Felix grimaced. An unfortunate choice of words. With a slight change of emphasis they could be altered from incredulous delight to vengeful accusation. For a moment he felt paralysed with remorse, and the horrible sub-aquatic images of Charis came creeping back into his mind. He must remember—he forced himself to concentrate—to ask about POW camps the next day. Surely as they pushed deeper and deeper into German territory the advancing troops should begin to encounter some. This brought some comfort, as did the reflection that—if the conditions he had experienced today were typical—it was inconceivable that any mail for English prisoners of war would get through.

He heard something hit the roof of the tent sharply. An insect? A bat? Then he heard another and another. Rain, he realized with a smile of relief, as the drops began to patter against the canvas. Big, fat drops of rain.

It was still raining in the morning when Felix was woken up by a black servant with an enamel mug of tea. A basin of hot water had been set on a folding table and he was able to have a refreshing wash and a shave. The basin was cleared away and replaced with a plate of hot chicken, two fried eggs and a type of savoury flour cake. Gilzean stuck his head through the tent flap and said only, to Felix’s relief, “Time to be off, sir.” Felix pulled on his waterproof cape and went outside. Grey clouds hung low over the trees, blending with the early morning mist and the smoke rising from hundreds of breakfast fires. Huge brown puddles had gathered in depressions in the ground and were pimpled with the constant drip, drip of water from the overhanging branches.

Gilzean was sitting on a small grey mule and holding the bridle of another which was obviously meant for Felix. Half a dozen bearers queued up behind.

Felix mounted up.

“Morning, Gilzean,” he said cheerily. “How are you feeling?”

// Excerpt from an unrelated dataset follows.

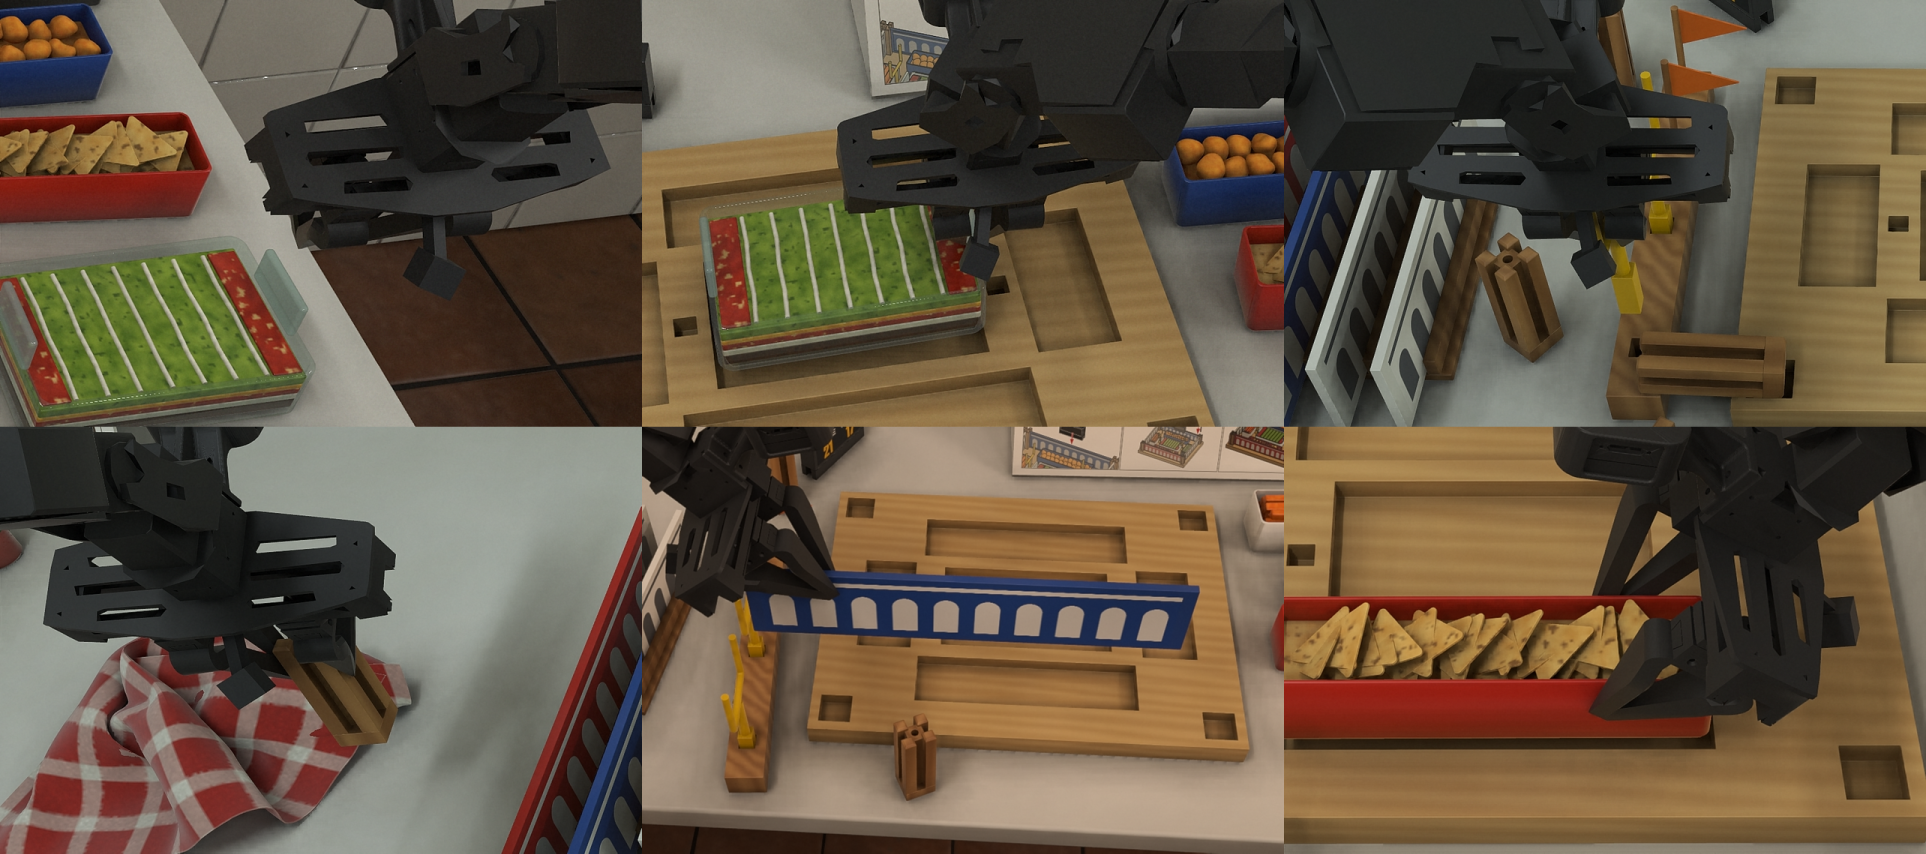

“Oh, not so good, sir.” Gilzean looked mournful. “I’ve got the ripples again, and—begging your pardon—an awful angry rumple fyke.”

“Yes.”

They joined the end of a meandering string of porters taking supplies to Felix’s battalion. The road was already ankle deep in thick mud and, from here on, passable only by men or pack animals. The jungle or forest through which they passed was monotonously familiar. Occasionally there was a ridge to ascend and descend and there were two wide, shallow rivers to ford. Transport officers rode up and down the column, checking on the uncomplaining porters with their enormous head loads. They stopped every two hours for a twenty-minute rest.

At one point the road disappeared beneath the surface of a swamp which apparently had come into being overnight. The way was marked with poles and the water came up to the middle of the bearers’ thighs. It stopped raining for a couple of hours and then started again about noon. Despite the protection of his waterproof cape and the wide brim of his sun helmet, Felix felt wet through. It was quite unlike any rain he had ever encountered in England. For a start it was warm, but there was also something thoroughgoing and uncompromising about African rain. It came down with real force, each drop weighty and loaded with full wetting potential, drumming down at speed as if falling from a prodigious height. He rode in a cocoon of constant battering sounds as it hit his cape and topee with hefty smacks. He could see, up ahead, the drops rebounding a good six inches from Gilzean’s sodden helmet.

It was the middle of the afternoon when they arrived at battalion headquarters. Felix saw what looked like small clearings of cultivated vegetable and maize plots. Then they passed a sandbagged picket and some very miserable sentries. Felix and Gilzean left the column of porters and rode into what had once been a native village. They moved through neat rows of bell tents and dismounted outside a large straw-roofed building with a bent-looking flagpole outside.

“Thank God,” Felix groaned. “At last.”

“We’ve got a wee way to go yet,” Gilzean said impassively.